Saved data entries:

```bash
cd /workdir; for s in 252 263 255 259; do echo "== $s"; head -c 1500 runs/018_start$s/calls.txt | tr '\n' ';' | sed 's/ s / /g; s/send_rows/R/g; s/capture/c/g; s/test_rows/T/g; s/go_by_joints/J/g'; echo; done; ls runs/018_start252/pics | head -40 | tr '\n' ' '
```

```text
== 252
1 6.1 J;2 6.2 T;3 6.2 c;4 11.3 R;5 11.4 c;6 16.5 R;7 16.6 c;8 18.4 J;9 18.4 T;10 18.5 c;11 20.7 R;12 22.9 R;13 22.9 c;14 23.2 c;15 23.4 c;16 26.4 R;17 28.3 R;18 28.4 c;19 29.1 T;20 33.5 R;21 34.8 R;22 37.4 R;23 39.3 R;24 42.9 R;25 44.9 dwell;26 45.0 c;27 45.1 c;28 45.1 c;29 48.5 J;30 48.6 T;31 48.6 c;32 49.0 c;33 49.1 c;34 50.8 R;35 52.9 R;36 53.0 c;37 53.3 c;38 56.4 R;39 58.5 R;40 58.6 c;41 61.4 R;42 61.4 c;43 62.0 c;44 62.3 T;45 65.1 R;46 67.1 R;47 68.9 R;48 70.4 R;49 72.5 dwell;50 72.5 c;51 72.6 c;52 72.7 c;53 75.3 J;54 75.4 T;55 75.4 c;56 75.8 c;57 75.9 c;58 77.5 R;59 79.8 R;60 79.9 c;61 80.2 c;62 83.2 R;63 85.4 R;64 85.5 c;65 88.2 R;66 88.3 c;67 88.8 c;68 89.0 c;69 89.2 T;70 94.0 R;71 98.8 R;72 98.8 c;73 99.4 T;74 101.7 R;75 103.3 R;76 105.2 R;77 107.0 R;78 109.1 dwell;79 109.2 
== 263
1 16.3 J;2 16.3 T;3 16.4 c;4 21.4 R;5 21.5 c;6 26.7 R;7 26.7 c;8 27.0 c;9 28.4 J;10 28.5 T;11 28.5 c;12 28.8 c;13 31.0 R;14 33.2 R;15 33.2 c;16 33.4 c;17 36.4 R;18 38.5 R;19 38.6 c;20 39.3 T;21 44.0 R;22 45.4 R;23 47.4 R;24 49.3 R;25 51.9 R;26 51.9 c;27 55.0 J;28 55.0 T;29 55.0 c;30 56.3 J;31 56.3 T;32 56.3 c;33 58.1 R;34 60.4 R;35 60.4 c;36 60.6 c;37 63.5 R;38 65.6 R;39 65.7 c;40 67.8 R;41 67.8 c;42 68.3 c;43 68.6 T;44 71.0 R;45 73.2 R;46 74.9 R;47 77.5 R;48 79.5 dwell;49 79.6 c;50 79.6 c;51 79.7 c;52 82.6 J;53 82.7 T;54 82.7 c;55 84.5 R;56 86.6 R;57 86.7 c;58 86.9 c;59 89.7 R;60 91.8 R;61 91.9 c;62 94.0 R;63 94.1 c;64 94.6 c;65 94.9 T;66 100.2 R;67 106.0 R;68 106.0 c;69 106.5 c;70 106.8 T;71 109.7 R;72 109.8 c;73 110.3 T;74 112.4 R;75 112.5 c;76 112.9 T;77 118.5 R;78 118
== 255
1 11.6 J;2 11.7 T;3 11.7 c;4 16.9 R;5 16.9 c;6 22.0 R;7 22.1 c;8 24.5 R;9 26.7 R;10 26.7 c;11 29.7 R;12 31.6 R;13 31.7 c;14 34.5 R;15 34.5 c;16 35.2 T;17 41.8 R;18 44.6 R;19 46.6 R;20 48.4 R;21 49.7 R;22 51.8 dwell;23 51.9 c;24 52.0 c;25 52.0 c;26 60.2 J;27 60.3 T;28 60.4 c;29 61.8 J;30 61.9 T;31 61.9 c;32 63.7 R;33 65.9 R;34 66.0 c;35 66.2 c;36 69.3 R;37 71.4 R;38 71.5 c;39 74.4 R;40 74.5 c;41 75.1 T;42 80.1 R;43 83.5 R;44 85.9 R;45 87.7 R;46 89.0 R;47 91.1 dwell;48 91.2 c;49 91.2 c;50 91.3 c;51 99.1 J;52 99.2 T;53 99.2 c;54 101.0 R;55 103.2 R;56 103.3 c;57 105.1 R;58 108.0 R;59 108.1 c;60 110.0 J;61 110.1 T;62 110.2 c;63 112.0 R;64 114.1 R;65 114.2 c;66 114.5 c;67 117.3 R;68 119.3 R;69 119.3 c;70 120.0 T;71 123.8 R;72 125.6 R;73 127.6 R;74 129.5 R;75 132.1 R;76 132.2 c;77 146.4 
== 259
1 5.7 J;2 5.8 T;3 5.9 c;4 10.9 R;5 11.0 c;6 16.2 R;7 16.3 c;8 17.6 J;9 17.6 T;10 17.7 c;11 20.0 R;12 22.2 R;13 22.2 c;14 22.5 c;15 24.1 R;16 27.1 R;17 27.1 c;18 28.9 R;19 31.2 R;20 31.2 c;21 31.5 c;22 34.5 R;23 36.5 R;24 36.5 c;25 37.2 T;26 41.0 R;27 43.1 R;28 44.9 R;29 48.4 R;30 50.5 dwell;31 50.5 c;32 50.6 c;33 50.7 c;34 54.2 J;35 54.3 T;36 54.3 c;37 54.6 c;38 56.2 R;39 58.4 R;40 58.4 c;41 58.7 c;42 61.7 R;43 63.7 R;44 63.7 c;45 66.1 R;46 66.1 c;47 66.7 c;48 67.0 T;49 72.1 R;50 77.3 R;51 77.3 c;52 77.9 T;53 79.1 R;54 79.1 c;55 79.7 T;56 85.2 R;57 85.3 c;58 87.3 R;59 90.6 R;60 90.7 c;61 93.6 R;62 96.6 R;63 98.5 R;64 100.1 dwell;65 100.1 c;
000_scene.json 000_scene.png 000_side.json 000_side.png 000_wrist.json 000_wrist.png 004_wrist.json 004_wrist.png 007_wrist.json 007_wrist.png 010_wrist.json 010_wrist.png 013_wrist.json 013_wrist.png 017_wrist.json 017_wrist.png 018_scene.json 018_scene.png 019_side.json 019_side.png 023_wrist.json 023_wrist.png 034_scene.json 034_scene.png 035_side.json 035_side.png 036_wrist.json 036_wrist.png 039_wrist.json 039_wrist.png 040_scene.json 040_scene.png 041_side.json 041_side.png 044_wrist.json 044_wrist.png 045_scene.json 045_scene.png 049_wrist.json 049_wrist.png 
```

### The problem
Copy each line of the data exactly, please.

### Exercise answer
```bash
cd /workdir; for s in 252 263 255 259; do echo "== $s"; head -c 1500 runs/018_start$s/calls.txt | tr '\n' ';' | sed 's/ s / /g; s/send_rows/R/g; s/capture/c/g; s/test_rows/T/g; s/go_by_joints/J/g'; echo; done; ls runs/018_start252/pics | head -40 | tr '\n' ' '
```

```text
== 252
1 6.1 J;2 6.2 T;3 6.2 c;4 11.3 R;5 11.4 c;6 16.5 R;7 16.6 c;8 18.4 J;9 18.4 T;10 18.5 c;11 20.7 R;12 22.9 R;13 22.9 c;14 23.2 c;15 23.4 c;16 26.4 R;17 28.3 R;18 28.4 c;19 29.1 T;20 33.5 R;21 34.8 R;22 37.4 R;23 39.3 R;24 42.9 R;25 44.9 dwell;26 45.0 c;27 45.1 c;28 45.1 c;29 48.5 J;30 48.6 T;31 48.6 c;32 49.0 c;33 49.1 c;34 50.8 R;35 52.9 R;36 53.0 c;37 53.3 c;38 56.4 R;39 58.5 R;40 58.6 c;41 61.4 R;42 61.4 c;43 62.0 c;44 62.3 T;45 65.1 R;46 67.1 R;47 68.9 R;48 70.4 R;49 72.5 dwell;50 72.5 c;51 72.6 c;52 72.7 c;53 75.3 J;54 75.4 T;55 75.4 c;56 75.8 c;57 75.9 c;58 77.5 R;59 79.8 R;60 79.9 c;61 80.2 c;62 83.2 R;63 85.4 R;64 85.5 c;65 88.2 R;66 88.3 c;67 88.8 c;68 89.0 c;69 89.2 T;70 94.0 R;71 98.8 R;72 98.8 c;73 99.4 T;74 101.7 R;75 103.3 R;76 105.2 R;77 107.0 R;78 109.1 dwell;79 109.2 
== 263
1 16.3 J;2 16.3 T;3 16.4 c;4 21.4 R;5 21.5 c;6 26.7 R;7 26.7 c;8 27.0 c;9 28.4 J;10 28.5 T;11 28.5 c;12 28.8 c;13 31.0 R;14 33.2 R;15 33.2 c;16 33.4 c;17 36.4 R;18 38.5 R;19 38.6 c;20 39.3 T;21 44.0 R;22 45.4 R;23 47.4 R;24 49.3 R;25 51.9 R;26 51.9 c;27 55.0 J;28 55.0 T;29 55.0 c;30 56.3 J;31 56.3 T;32 56.3 c;33 58.1 R;34 60.4 R;35 60.4 c;36 60.6 c;37 63.5 R;38 65.6 R;39 65.7 c;40 67.8 R;41 67.8 c;42 68.3 c;43 68.6 T;44 71.0 R;45 73.2 R;46 74.9 R;47 77.5 R;48 79.5 dwell;49 79.6 c;50 79.6 c;51 79.7 c;52 82.6 J;53 82.7 T;54 82.7 c;55 84.5 R;56 86.6 R;57 86.7 c;58 86.9 c;59 89.7 R;60 91.8 R;61 91.9 c;62 94.0 R;63 94.1 c;64 94.6 c;65 94.9 T;66 100.2 R;67 106.0 R;68 106.0 c;69 106.5 c;70 106.8 T;71 109.7 R;72 109.8 c;73 110.3 T;74 112.4 R;75 112.5 c;76 112.9 T;77 118.5 R;78 118
== 255
1 11.6 J;2 11.7 T;3 11.7 c;4 16.9 R;5 16.9 c;6 22.0 R;7 22.1 c;8 24.5 R;9 26.7 R;10 26.7 c;11 29.7 R;12 31.6 R;13 31.7 c;14 34.5 R;15 34.5 c;16 35.2 T;17 41.8 R;18 44.6 R;19 46.6 R;20 48.4 R;21 49.7 R;22 51.8 dwell;23 51.9 c;24 52.0 c;25 52.0 c;26 60.2 J;27 60.3 T;28 60.4 c;29 61.8 J;30 61.9 T;31 61.9 c;32 63.7 R;33 65.9 R;34 66.0 c;35 66.2 c;36 69.3 R;37 71.4 R;38 71.5 c;39 74.4 R;40 74.5 c;41 75.1 T;42 80.1 R;43 83.5 R;44 85.9 R;45 87.7 R;46 89.0 R;47 91.1 dwell;48 91.2 c;49 91.2 c;50 91.3 c;51 99.1 J;52 99.2 T;53 99.2 c;54 101.0 R;55 103.2 R;56 103.3 c;57 105.1 R;58 108.0 R;59 108.1 c;60 110.0 J;61 110.1 T;62 110.2 c;63 112.0 R;64 114.1 R;65 114.2 c;66 114.5 c;67 117.3 R;68 119.3 R;69 119.3 c;70 120.0 T;71 123.8 R;72 125.6 R;73 127.6 R;74 129.5 R;75 132.1 R;76 132.2 c;77 146.4 
== 259
1 5.7 J;2 5.8 T;3 5.9 c;4 10.9 R;5 11.0 c;6 16.2 R;7 16.3 c;8 17.6 J;9 17.6 T;10 17.7 c;11 20.0 R;12 22.2 R;13 22.2 c;14 22.5 c;15 24.1 R;16 27.1 R;17 27.1 c;18 28.9 R;19 31.2 R;20 31.2 c;21 31.5 c;22 34.5 R;23 36.5 R;24 36.5 c;25 37.2 T;26 41.0 R;27 43.1 R;28 44.9 R;29 48.4 R;30 50.5 dwell;31 50.5 c;32 50.6 c;33 50.7 c;34 54.2 J;35 54.3 T;36 54.3 c;37 54.6 c;38 56.2 R;39 58.4 R;40 58.4 c;41 58.7 c;42 61.7 R;43 63.7 R;44 63.7 c;45 66.1 R;46 66.1 c;47 66.7 c;48 67.0 T;49 72.1 R;50 77.3 R;51 77.3 c;52 77.9 T;53 79.1 R;54 79.1 c;55 79.7 T;56 85.2 R;57 85.3 c;58 87.3 R;59 90.6 R;60 90.7 c;61 93.6 R;62 96.6 R;63 98.5 R;64 100.1 dwell;65 100.1 c;
000_scene.json 000_scene.png 000_side.json 000_side.png 000_wrist.json 000_wrist.png 004_wrist.json 004_wrist.png 007_wrist.json 007_wrist.png 010_wrist.json 010_wrist.png 013_wrist.json 013_wrist.png 017_wrist.json 017_wrist.png 018_scene.json 018_scene.png 019_side.json 019_side.png 023_wrist.json 023_wrist.png 034_scene.json 034_scene.png 035_side.json 035_side.png 036_wrist.json 036_wrist.png 039_wrist.json 039_wrist.png 040_scene.json 040_scene.png 041_side.json 041_side.png 044_wrist.json 044_wrist.png 045_scene.json 045_scene.png 049_wrist.json 049_wrist.png 
```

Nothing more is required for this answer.